The answer is in the name. AI. Artificial intelligence.

It’s a buzzword in the modern technological age, but Rogers says SenSen’s ability to learn could, eventually, allow it to predict potential accidents.

“I studied AI at a bachelor level in the 90s, and I see all these kids at the moment branding their products as AI and it’s a pet hate of mine. I’m old enough and ugly enough to know the difference between real AI and what people are calling AI.

“The AI-specific features of our product include the deep learning and multi-level annotation we do to some sample data sets, it’s the unique sense and intellectual property.

“We have an annotations team that looks at hundreds of hours of video to work out what salient points to put into the machine learning model.

“The key piece of the product is the deep learning. To achieve that outcome, you have to fuse a whole heap of other parts of technology that aren’t strictly AI, but it is genuine AI to do that novel and unique work.

“A prediction for road safety could be eventually predicting a vehicle is going to have an incident with some percentage of certainty, and that’s where I think it’s going.

“It’s not about finding people speeding like it has been in the last decades. It’s how we can find someone who is not speeding, but we still think is going to have an accident.

“Fatigue management is another example. If someone is fatigued that doesn’t necessarily mean they’re going to have an accident, so what are the variables we can’t tell that will cause someone to have an accident?

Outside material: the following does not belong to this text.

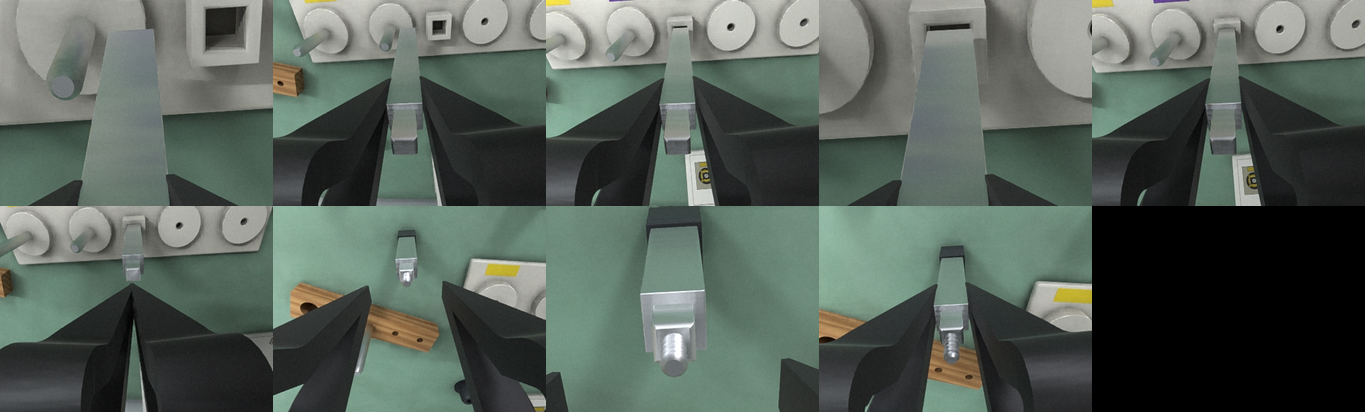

“Then, if we can predict an incident, how can we intervene to prevent it?

“For me, it’s all about predicting – and that’s the next step of AI. If you think of any technology that’s going to reduce the road toll, it has to be able to predict, right? I think AI is the technology that has the best chance of predicting those incidents just due to the nature of how it works.

“It’s crucial to have more data that has been captured in real-time and to be able to process it with more intelligent models that can predict, and then prevent.”

Key to SenSen’s extended partnership with the NHVR has been the regulator’s expansion into the manage the regulatory services in Queensland earlier this year.

While SenSen’s cameras are solar-powered, they have been power budgeted to even work in traditionally darker, cloudier environments like Tasmania. They’re applicable anywhere in Australia.

“When we started that initial trial with the NHVR in 2021 we only had five or six systems, now we’re up to 30 or so.

“The NHVR’s regulatory scope is growing, and as they go into a new state they talk to use about how to use that capability we first piloted for them in 2021 in these new jurisdictions.

“We’ve just rolled out eight vehicles in Queensland, and they’re all in the field now gathering intelligence and helping them meet their mission to save lives on the road and have a better, faster moving freight network.”